1, thyroid nodules are a very common condition, especially in middle-aged women.
2, thyroid nodules are divided into two categories, benign and malignant, benign nodules account for the vast majority, less than 1% of malignant nodules.
3, there are a variety of clinical thyroid diseases, such as thyroid degeneration, inflammation, autoimmune and neoplastic, etc. can be manifested as nodules. Li Jianhua, Department of General Surgery, First Affiliated Hospital of Zhengzhou University
4. Thyroid nodules can be solitary or multiple. Multiple nodules have a higher incidence than single nodules, but the incidence of thyroid cancer in single nodules is higher.
Clinical manifestations of thyroid nodules
1.Nodular goiter
It is more common in middle-aged women. There may be bleeding, cystic changes and calcification in the nodules.

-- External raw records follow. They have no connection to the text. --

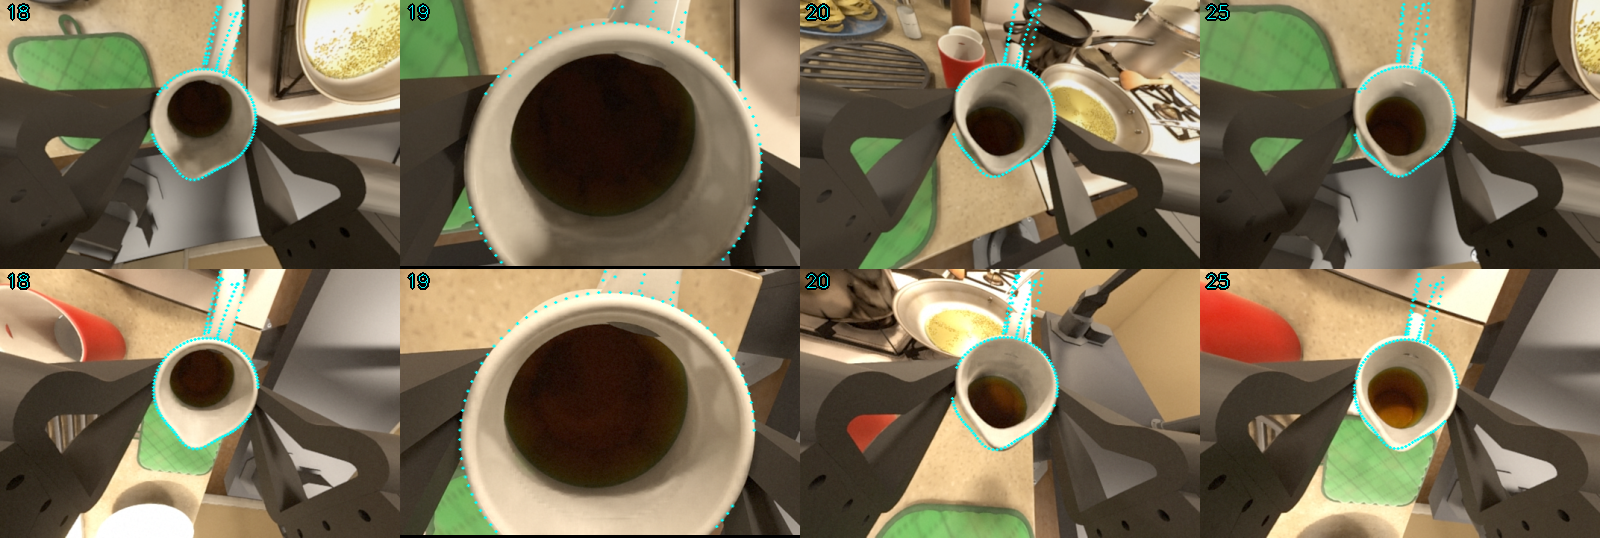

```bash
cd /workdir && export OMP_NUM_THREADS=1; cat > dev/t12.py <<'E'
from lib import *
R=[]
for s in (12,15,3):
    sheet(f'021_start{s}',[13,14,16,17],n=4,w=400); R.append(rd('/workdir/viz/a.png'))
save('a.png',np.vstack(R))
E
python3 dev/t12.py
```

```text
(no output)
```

The size of the nodule can range from a few millimeters to several centimeters. The main clinical manifestation is enlargement of the thyroid gland and multiple nodules of different sizes can be found on palpation, the texture of the nodules is mostly moderately hard.
2. Nodular toxic goiter
The disease starts slowly and often occurs in patients who have had nodular goiter for many years, mostly at the age of 40 to 50 years or older, and is more common in women. When the thyroid gland is palpated, a smooth round or oval nodule with clear borders and a hard texture can be found, which moves up and down with swallowing. Thyroid function tests may show elevated thyroid hormones in the blood, and if the nodule is functionally autonomous, a nuclear scan may show a “hot nodule”.
3. Inflammatory nodules
Infectious and non-infectious nodules are two types of nodules, the former is mainly subacute thyroiditis caused by viral infection, other infections are rare. The latter is mainly caused by autoimmune thyroiditis, mostly seen in middle-aged and young women, the patient’s conscious symptoms are less, the examination can find multiple or single nodules, hard and tough texture, less pressure pain, thyroid function tests show thyroglobulin antibodies and Thyroid function tests often show strong positivity for thyroglobulin and thyroid microsomal antibodies.
4. Thyroid cysts
Most of them are formed by degenerative changes of goiter nodules or adenomas, containing blood or slightly mixed liquid, with clear borders and hard texture. In a small number of patients, the cyst is caused by a congenital thyroglossal cyst or a remnant of the fourth gill slit.
Disease characteristics and clinical manifestations of hyperthyroidism
I. Disease characteristics
Hyperthyroidism, referred to as hyperthyroidism, is an endocrine disease characterized by systemic hypermetabolism due to excessive secretion of thyroxine for various reasons, with a male to female incidence ratio of about 1:4.
Clinical manifestations
1. Enlarged thyroid gland
Mostly no local pressure symptoms. Due to the dilated blood vessels and accelerated blood flow in the gland, there is tremor on palpation and murmurs on auscultation, especially at the upper pole of the superior thyroid artery.
2. Sympathetic hyperfunction
The patient is often talkative, impatient, easily agitated, insomniac, with fine and rapid trembling of the hands, fear of heat, sweating, and warm skin.
3.Protruding eyes sign
In typical cases, the eyeballs protrude bilaterally and the eye fissures widen; in some severe proptosis, the upper and lower eyelids are difficult to close and cannot even cover the cornea; the transient gaze decreases when gazing, the upper eyelids cannot close with the eyeballs when looking down, and both eyes have poor cohesive ability.
4. Changes in cardiovascular function
Most complaints of palpitations, chest tightness and discomfort; fast and strong pulse, pulse rate is often above 100 times/minute, still fast at rest and during sleep, systolic blood pressure is elevated, diastolic blood pressure is reduced, and thus pulse pressure is increased. Increased pulse rate and increased pulse pressure is often used as an important sign to determine the extent of the disease and the effectiveness of treatment, if the left heart gradually dilated, hypertrophy can have a systolic murmur, serious cases of arrhythmia, heart failure.
5. Increased basal metabolic rate
The degree of the increase is parallel to the clinical symptoms, with hyperphagia but emaciation, weight loss, easy fatigue and reduced work efficiency.
Some patients may experience endocrine dysfunction such as menopause, impotence or hyperactive bowel movement, diarrhea, etc. Very few patients have limited anterior tibial mucinous edema, which often occurs simultaneously or sequentially with severe proptosis.